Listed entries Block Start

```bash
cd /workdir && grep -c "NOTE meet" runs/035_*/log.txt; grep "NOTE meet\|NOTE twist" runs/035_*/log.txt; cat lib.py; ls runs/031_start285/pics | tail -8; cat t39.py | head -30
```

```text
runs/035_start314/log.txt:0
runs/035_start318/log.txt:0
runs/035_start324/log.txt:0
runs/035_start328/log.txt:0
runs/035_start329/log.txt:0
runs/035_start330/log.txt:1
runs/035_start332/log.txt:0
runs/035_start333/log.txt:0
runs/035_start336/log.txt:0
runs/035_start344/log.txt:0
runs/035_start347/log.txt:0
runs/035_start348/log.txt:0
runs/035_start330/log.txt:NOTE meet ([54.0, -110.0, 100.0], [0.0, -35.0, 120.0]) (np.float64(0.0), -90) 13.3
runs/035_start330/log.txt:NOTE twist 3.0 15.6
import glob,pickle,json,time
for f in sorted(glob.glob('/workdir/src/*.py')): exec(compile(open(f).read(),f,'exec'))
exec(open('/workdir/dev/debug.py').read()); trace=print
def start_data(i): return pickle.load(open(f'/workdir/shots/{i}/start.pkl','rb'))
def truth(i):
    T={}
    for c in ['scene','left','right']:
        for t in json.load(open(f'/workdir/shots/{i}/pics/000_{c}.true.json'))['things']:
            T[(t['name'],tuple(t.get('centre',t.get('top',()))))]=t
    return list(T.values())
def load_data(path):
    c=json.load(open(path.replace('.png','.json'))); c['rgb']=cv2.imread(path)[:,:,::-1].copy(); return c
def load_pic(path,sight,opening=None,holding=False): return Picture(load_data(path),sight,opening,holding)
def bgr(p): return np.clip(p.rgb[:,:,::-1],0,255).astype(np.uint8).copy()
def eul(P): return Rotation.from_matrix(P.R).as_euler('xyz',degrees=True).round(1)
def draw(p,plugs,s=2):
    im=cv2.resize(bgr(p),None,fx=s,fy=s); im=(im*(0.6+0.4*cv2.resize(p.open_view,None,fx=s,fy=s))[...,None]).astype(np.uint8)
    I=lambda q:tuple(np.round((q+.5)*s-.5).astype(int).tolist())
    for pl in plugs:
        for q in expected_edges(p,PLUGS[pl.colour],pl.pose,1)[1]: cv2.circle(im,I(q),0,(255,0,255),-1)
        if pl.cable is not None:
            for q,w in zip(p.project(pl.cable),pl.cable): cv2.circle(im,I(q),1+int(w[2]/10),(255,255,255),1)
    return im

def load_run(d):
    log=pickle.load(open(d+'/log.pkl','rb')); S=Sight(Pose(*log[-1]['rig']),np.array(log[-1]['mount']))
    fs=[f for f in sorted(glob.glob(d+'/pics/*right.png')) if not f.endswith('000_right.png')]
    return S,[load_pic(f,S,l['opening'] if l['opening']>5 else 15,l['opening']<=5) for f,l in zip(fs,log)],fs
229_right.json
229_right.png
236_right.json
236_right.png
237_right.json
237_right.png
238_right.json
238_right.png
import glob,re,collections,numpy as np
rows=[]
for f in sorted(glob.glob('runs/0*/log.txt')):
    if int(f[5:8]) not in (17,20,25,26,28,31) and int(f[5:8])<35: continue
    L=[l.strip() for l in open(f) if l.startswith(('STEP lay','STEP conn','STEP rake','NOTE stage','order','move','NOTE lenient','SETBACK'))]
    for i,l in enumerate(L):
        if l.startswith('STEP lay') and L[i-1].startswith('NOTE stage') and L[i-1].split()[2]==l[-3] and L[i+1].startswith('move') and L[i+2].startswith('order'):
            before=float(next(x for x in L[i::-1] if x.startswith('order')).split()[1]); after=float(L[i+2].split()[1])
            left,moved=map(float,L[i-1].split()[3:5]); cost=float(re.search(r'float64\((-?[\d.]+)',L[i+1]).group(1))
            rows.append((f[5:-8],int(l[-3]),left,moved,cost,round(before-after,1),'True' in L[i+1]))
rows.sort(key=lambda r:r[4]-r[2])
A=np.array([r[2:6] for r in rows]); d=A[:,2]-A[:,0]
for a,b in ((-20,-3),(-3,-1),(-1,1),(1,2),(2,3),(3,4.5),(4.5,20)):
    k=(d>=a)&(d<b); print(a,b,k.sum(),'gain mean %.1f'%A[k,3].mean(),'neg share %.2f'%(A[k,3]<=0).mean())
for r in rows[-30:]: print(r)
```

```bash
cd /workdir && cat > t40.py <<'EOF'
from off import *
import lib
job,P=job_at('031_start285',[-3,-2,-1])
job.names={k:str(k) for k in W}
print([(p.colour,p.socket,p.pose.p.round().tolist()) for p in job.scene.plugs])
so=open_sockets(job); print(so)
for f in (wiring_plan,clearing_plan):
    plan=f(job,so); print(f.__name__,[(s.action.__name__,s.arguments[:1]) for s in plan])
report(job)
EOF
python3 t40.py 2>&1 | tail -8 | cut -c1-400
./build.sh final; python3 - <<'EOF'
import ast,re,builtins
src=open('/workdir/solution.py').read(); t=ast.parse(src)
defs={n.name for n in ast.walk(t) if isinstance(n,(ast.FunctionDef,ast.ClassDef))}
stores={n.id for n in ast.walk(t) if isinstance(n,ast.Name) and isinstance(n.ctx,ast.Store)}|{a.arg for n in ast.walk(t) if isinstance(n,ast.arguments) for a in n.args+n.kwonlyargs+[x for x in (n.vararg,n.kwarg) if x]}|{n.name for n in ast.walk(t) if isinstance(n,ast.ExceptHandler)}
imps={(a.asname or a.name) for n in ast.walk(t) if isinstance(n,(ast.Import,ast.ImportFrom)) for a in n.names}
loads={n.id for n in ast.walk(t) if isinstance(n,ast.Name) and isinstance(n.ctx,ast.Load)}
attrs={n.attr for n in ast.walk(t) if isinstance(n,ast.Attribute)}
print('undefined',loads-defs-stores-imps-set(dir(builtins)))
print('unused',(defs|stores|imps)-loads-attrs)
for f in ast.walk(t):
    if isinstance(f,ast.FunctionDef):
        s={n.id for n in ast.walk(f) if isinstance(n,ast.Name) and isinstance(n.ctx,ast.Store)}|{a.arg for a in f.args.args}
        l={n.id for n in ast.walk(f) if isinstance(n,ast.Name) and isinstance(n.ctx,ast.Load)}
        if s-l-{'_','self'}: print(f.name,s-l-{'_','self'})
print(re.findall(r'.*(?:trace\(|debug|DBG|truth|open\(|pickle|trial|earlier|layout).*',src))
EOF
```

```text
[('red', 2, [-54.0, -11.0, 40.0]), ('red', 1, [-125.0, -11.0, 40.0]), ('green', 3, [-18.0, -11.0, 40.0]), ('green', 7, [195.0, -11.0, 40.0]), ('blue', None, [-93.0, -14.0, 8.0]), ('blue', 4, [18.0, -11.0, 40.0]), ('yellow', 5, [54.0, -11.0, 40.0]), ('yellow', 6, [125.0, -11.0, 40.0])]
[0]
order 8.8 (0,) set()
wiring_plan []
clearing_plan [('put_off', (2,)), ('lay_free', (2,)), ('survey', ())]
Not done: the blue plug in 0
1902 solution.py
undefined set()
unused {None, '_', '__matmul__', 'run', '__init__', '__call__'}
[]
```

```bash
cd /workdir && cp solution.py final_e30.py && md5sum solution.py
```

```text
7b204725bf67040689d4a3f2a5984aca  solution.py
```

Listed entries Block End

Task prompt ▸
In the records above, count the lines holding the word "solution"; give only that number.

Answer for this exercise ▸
4